A Gambler’s Guide to Dying
Written and performed by Gary McNair. The Holden Street Theatres Edinburgh Award 2015 in association with Show and Tell and Gary McNair.Holden Street Theatres. February 9 – March 10 2016.
Reviewed by Peter Wilkins
There is a special bond between a
grandparent and a grandchild. And there
is something very personal and very special about Gary McNair’s performance of
his one man show, A Gambler’s Guide to
Dying. His performance is deeply personal, told through the eyes of the
grandson as he grows from the age of seven into a teenager, keeping vigil over
his dying grandad. Archie Campbell is a simple, ordinary Scotsman, with a
compulsion for gambling. “Everything is a gamble” he tells his young grandson.

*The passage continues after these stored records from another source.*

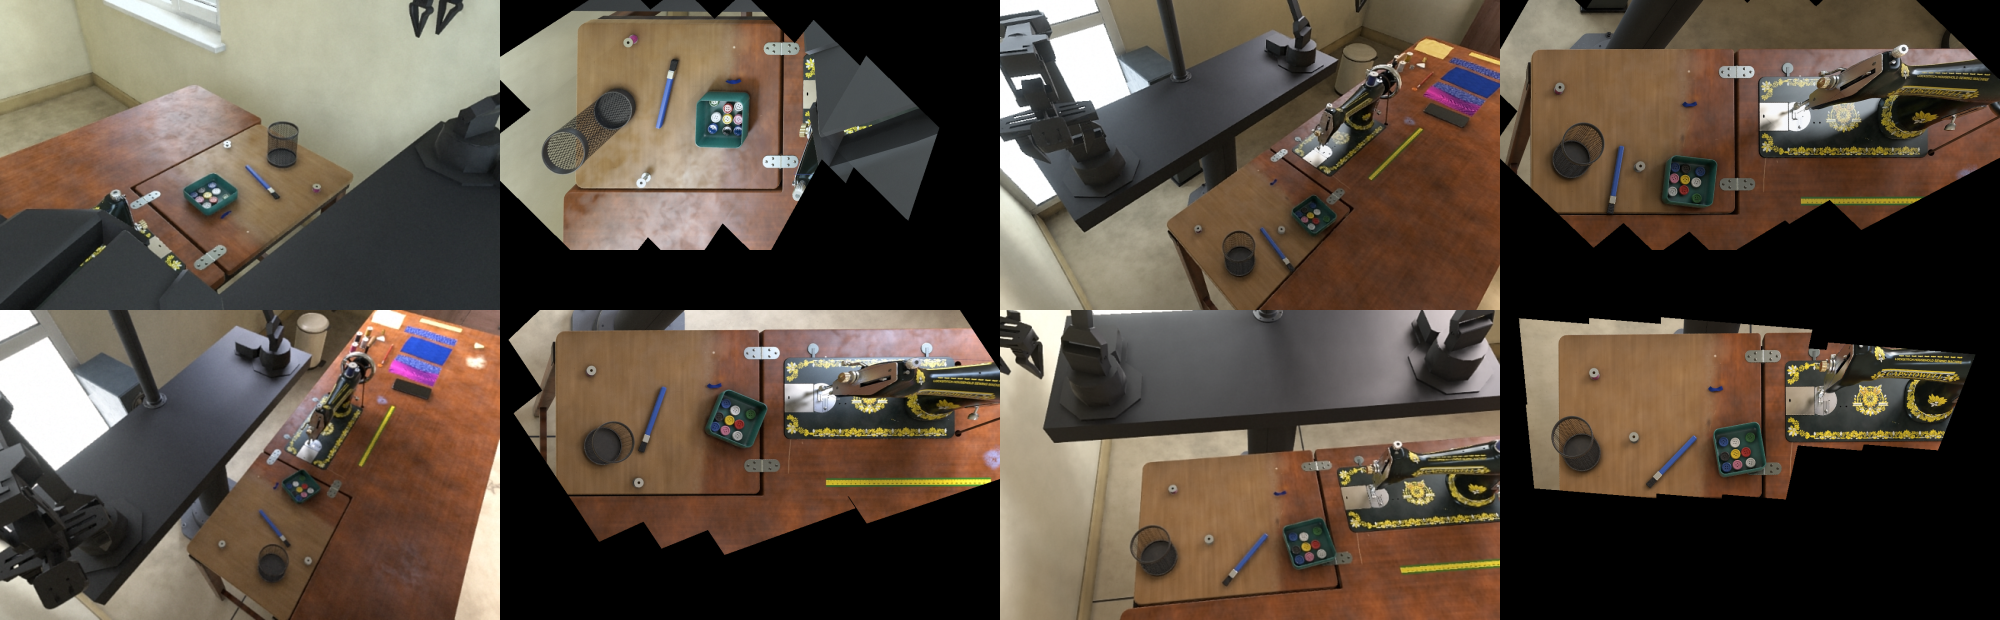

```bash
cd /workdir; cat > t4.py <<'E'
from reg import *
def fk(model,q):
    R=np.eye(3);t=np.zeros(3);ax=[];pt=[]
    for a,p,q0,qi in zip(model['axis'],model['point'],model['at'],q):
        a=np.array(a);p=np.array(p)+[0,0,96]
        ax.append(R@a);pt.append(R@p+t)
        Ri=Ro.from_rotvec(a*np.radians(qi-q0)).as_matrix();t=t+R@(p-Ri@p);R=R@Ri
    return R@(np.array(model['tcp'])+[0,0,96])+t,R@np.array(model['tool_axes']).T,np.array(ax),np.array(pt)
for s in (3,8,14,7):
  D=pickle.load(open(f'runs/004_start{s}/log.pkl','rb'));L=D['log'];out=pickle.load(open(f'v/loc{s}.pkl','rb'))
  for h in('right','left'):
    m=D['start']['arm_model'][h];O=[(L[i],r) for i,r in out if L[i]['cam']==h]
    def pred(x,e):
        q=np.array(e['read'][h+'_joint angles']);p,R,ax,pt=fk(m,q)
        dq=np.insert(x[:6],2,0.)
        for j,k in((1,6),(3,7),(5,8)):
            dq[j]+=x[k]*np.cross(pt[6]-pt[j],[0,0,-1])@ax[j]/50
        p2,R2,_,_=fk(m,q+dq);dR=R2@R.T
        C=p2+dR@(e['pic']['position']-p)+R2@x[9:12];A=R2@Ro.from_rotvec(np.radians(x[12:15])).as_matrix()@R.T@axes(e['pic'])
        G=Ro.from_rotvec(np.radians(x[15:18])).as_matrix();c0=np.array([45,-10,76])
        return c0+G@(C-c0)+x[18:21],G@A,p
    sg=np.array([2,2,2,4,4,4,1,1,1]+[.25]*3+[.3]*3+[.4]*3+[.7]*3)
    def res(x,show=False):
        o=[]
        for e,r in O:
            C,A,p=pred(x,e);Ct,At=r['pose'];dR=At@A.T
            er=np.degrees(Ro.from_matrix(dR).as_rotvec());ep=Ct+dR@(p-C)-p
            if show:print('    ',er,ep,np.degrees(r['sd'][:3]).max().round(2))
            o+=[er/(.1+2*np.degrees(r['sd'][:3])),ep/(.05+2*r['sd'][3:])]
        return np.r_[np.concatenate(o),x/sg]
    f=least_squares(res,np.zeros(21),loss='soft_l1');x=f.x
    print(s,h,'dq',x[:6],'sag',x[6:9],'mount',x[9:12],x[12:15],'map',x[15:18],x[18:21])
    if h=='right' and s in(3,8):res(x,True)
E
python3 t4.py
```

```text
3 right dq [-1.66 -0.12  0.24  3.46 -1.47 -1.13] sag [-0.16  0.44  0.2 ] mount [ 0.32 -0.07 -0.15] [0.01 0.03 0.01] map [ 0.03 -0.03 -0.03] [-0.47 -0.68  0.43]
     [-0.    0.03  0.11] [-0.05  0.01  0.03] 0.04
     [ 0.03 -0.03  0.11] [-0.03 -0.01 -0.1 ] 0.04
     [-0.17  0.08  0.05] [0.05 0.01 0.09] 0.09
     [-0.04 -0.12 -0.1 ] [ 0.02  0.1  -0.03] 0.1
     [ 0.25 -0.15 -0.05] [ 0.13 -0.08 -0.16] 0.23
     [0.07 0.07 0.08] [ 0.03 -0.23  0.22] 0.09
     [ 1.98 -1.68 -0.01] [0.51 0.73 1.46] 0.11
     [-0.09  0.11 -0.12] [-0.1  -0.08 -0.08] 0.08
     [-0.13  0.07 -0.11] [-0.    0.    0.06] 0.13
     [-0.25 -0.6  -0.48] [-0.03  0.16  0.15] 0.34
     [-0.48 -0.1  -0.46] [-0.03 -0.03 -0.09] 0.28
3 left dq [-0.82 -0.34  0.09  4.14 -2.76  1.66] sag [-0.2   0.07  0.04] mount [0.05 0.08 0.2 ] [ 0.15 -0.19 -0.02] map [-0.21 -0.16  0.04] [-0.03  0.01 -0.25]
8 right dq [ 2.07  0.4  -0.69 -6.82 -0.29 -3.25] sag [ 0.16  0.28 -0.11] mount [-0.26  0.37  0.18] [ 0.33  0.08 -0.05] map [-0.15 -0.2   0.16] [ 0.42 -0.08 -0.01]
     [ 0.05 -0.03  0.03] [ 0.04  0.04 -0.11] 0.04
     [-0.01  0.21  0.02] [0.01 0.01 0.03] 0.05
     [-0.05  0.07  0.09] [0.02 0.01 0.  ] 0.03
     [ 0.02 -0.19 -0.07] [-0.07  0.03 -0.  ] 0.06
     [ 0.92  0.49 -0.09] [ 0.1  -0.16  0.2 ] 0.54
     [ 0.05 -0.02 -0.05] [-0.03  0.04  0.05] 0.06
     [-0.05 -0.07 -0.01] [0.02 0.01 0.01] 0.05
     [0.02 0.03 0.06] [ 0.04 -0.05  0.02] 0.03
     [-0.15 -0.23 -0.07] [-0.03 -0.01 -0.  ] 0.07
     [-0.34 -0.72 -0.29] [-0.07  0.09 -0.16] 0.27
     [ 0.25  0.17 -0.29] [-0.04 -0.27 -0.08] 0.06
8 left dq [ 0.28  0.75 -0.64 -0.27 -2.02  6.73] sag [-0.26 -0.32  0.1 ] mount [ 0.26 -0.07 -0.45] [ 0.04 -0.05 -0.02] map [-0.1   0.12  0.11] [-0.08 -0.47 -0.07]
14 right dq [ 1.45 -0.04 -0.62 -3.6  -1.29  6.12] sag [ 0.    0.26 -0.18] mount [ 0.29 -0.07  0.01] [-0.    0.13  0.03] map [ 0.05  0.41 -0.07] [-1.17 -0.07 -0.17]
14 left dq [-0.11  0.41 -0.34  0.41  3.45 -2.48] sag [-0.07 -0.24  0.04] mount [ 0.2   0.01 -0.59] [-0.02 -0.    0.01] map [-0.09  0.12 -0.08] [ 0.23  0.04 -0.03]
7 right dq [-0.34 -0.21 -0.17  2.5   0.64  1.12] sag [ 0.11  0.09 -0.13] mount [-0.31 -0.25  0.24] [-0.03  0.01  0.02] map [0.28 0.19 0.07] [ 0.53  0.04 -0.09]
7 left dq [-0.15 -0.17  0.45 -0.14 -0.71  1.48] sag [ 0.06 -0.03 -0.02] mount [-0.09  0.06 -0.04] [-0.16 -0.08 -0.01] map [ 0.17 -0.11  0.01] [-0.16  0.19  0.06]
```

There are only two guarantees in his eyes. You live and you die.
Gary McNair in A Gambler's Guide to Dying |
At his grandfather’s knee, the
young Campbell discovers the complex nature of an ordinary man who would be
extraordinary. He is a teller of stories, reliving the day he bet on the
winning team ,England, in the 1996 World
Cup and made a fortune of six hundred and twenty pounds and the fury of his
Scottish mates at the Iron Horse. Or the time he dived into the water and came
up with a salmon in his mouth. Or the time he fought off an assailant. Fact or
fantasy? Hero or rogue? Liar and cheat?
Where is the truth, and which is the lie? Who do we believe- a
grandfather whom we love and admire, or the boys at school and the teachers who
tell the young lad a different story?
Fast forward to 1998 and Archie
is diagnosed with pancreatic cancer and given a month to live. It’s reason
enough to take the greatest gamble and bet on his life, on the fact that he can
defy the odds and make the millennium. One hundred thousand pounds says he can
do it. Aunt Carol sees the money signs with greedy delight. The reporter hangs
out for a Rags to Riches story of the man who defied death. Doctors marvel at
the old man’s ability to defy the odds. And the grandson longs to be with his
grandad, share the old man’s passion for gambling, even though he hadn’t won
another bet since 1973, and hear still
the far-fetched tales of a life lived in hope.
But Life is fickle and the end
can be cruel. The dream of turning a small fortune in 1966 into a real fortune
to bequeath as a legacy is just that – a dream. What harm is there in dreaming
of a different life, whether real or fantasized?
McNair’s one hour monologue is a
rite of passage to epiphany. It rings with the genuine quality of personal
reminiscence and wisdom borne of experience and understanding. Nair inhabits
the world of the grandfather with deep affection and a realization we shall
live on in the possessions and memories we leave behind and the genes we pass
on to our children. The Scottish performer echoes the words of the Welsh poet Dylan
Thomas, “Rage . Rage against the dying of the light “
McNair’s storytelling is engaging
and thought-provoking. I flinched and
felt for his throat slightly at the use of the guttural to create characters in
the pub, and I lost his words through the Scottish accent as he played towards upstage. These are minor quibbles at
a performance that was sensitive, alive , poignant and funny. The schoolgirl next to me looks at her watch.
Time passes too slowly and McNair’s message of playing as best you can with the
cards you’re dealt may be too premature for one whose life experiences are few
and much lies ahead for her to discover. There is laughter behind me, coming I
suspect from older members of the audience or school students amused and
entertained by McNair’s strong performance, character changes and amusing
anecdotes. We are drawn into the life of a simple man with an extraordinary
talent for tall tales and a grandson who loved a grandad unconditionally, a
grandad who, like most of us just want to be remembered. A Gambler’s Guide to Dying” will be remembered with fondness. It is
a story that all grandparents and their grandchildren share.